Quelle vertu s’attache donc à la réduction, que celle-ci soit d’échelle, ou qu’elle affecte les propriétés ? (…)
À l’inverse de ce qui se passe quand nous cherchons à connaître une chose ou un être en taille réelle, dans le modèle réduit la connaissance du tout précède celle des parties. Et même si c est
là une illusion, la raison du procédé est de créer ou d’entretenir cette illusion, qui gratifie l’intelligence et la sensibilité d’un plaisir qui, sur cette seule base, peut déjà être appelé esthétique.
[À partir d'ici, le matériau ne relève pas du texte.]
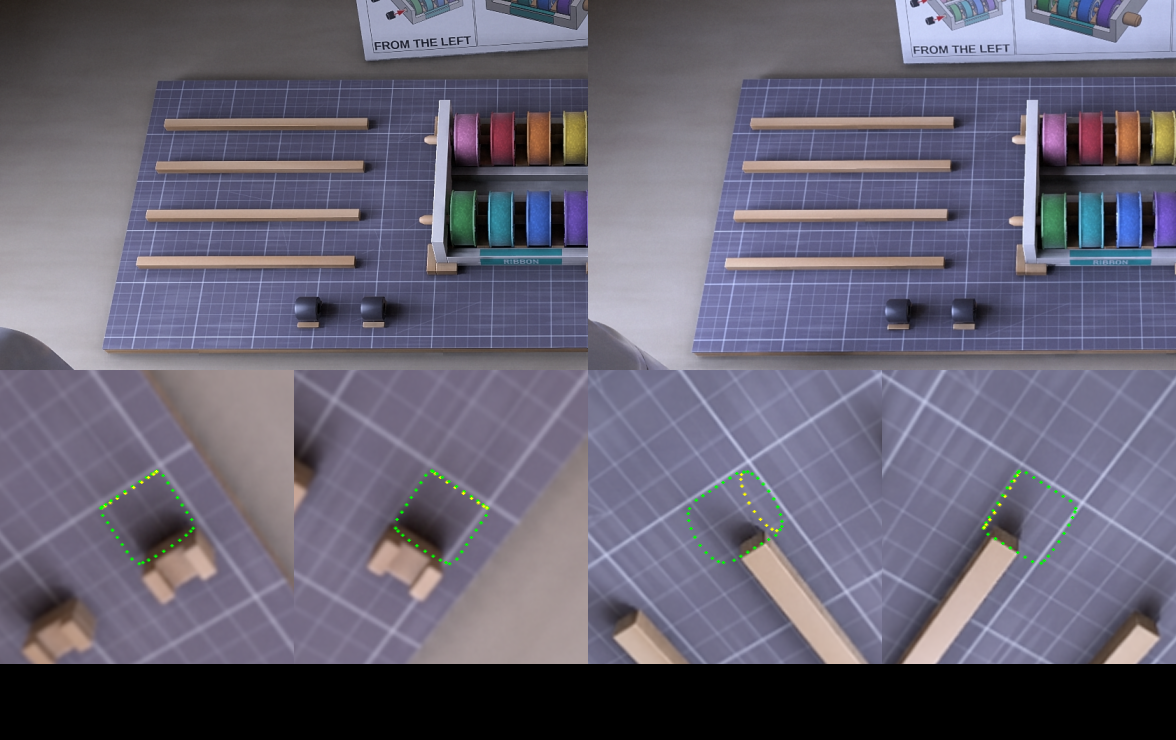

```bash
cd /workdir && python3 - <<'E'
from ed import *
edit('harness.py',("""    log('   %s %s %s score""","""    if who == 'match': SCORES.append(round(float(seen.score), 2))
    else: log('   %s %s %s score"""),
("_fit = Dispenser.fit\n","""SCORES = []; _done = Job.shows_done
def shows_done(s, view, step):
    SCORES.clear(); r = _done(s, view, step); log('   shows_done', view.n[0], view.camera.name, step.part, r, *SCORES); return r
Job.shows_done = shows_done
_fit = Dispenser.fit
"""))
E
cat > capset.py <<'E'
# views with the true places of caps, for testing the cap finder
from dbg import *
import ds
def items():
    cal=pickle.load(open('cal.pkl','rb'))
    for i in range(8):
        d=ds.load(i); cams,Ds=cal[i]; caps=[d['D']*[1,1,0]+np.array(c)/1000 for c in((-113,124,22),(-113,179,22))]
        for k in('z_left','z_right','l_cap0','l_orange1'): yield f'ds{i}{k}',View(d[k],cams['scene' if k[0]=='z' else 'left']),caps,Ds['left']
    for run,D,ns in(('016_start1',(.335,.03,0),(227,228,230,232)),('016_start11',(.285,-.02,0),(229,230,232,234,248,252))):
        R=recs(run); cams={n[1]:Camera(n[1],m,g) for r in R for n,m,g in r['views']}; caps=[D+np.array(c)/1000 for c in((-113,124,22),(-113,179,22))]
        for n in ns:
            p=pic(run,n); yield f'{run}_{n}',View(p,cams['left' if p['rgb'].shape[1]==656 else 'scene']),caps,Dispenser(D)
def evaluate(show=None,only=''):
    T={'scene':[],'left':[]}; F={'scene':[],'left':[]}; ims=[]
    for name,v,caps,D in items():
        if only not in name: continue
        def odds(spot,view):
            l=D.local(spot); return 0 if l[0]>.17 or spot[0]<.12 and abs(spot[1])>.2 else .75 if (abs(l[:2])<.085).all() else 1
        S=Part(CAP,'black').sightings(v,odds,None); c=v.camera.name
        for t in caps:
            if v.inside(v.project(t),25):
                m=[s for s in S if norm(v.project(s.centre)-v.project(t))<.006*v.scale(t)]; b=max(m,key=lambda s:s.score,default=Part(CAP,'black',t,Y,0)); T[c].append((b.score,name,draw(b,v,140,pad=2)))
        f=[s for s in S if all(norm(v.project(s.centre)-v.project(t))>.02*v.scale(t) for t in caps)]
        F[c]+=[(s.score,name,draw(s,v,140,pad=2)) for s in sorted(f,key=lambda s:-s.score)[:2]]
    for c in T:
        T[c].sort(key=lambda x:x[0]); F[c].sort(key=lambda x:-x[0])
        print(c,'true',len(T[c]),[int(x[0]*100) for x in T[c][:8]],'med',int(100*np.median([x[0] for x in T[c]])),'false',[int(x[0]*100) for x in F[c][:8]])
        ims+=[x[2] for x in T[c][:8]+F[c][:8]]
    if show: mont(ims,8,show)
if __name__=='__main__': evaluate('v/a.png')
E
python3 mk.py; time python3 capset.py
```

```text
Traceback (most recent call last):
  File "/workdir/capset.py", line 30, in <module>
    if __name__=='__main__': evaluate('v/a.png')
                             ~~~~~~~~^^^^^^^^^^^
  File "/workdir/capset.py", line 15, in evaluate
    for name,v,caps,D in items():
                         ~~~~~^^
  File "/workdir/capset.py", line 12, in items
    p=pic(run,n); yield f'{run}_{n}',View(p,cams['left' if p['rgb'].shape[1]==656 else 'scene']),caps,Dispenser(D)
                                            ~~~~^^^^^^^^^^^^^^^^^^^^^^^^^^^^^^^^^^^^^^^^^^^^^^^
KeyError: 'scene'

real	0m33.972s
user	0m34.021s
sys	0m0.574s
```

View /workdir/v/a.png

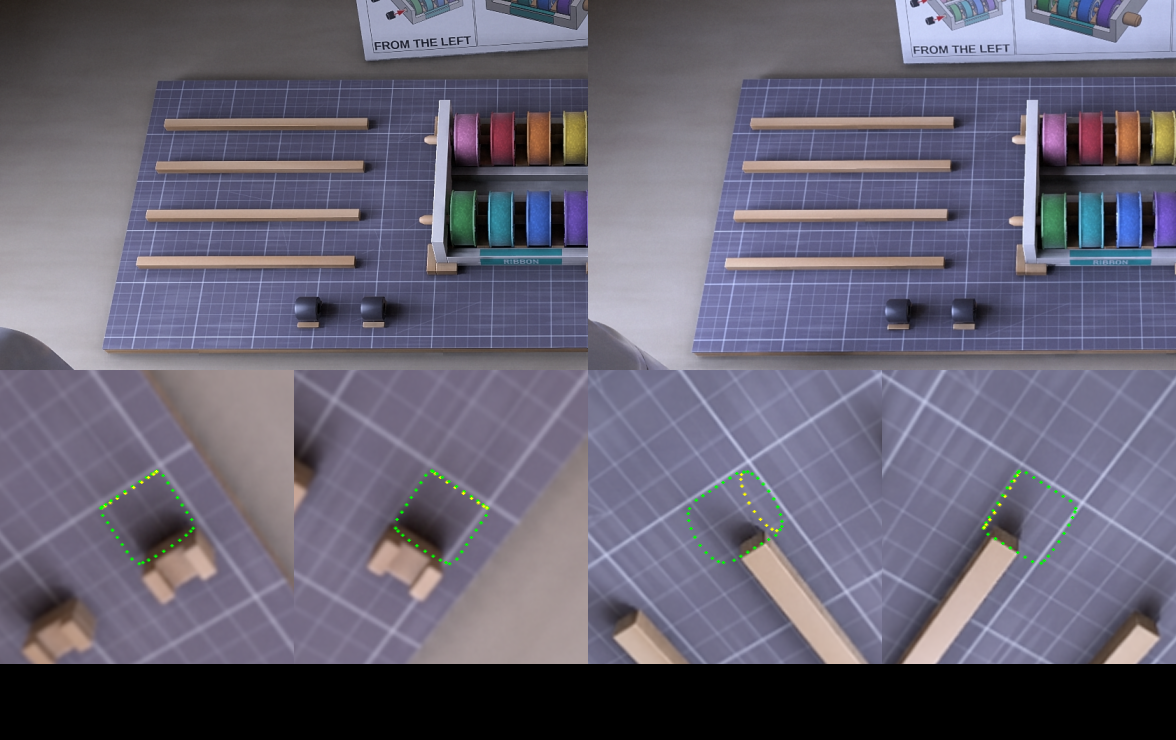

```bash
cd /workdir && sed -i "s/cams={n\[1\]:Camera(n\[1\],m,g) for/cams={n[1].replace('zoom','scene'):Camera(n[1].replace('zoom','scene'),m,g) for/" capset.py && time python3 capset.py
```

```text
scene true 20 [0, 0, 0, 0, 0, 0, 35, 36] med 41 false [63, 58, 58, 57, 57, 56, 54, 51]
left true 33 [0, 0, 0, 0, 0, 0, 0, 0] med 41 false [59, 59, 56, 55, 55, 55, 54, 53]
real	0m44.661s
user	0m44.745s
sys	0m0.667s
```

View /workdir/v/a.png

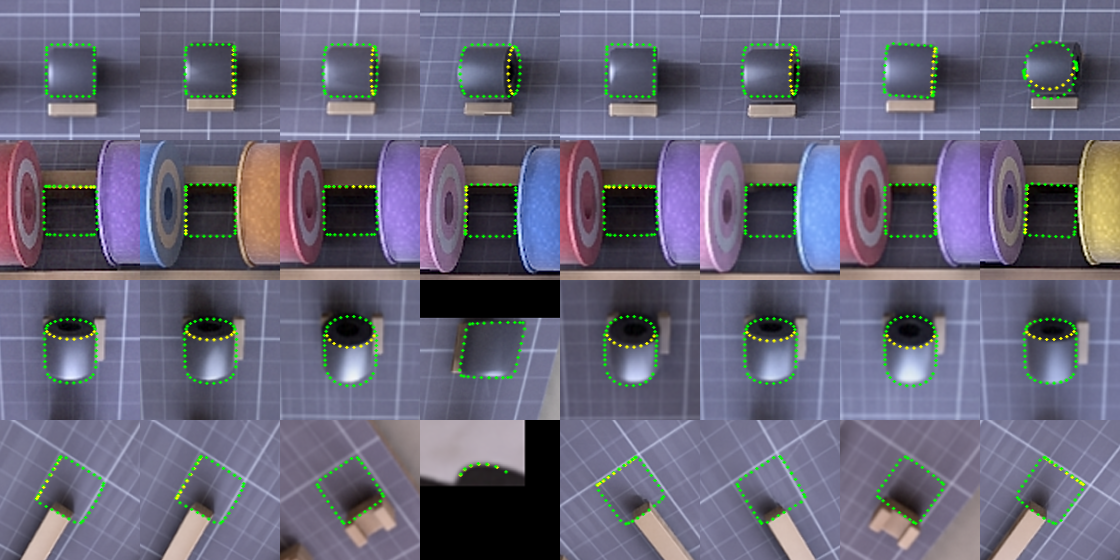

Nous n’avons jusqu’ici envisagé que des considérations d’échelle, qui, comme on vient de le voir, impliquent une relation dialectique entre grandeur – c’est-à-dire quantité – et la qualité. Mais le modèle réduit possède un attribut supplémentaire : il est construit, man made, et, qui plus est, « fait à la main ». Il n’est donc pas une simple projection, un homologue passif de l’objet : il constitue une véritable expérience sur l’objet; or, dans la mesure où le modèle est artificiel, il devient possible de comprendre comment il est fait, et cette appréhension du mode de fabrication apporte une dimension supplémentaire à son être ; de plus – nous l’avons vu à propos du bricolage, mais l’exemple des « manières » des peintres montre que c’est aussi vrai pour l’art -, le problème comporte toujours plusieurs solutions. Comme le choix d’une solution entraîne une modification du résultat auquel aurait conduit une autre solution, c’est donc le tableau général de ces permutations qui se trouve virtuellement donné, en même temps que la solution particulière offerte au regard du spectateur, transformé de ce fait – sans même qu’il le sache – en agent. (…) Autrement dit, la vertu intrinsèque du modèle réduit est qu’il compense la renonciation à des dimensions sensibles par l’acquisition de dimensions intelligibles”.

                    
                            Claude Lévi-Strauss, La Pensée sauvage, Plon, 1962, p. 34-36.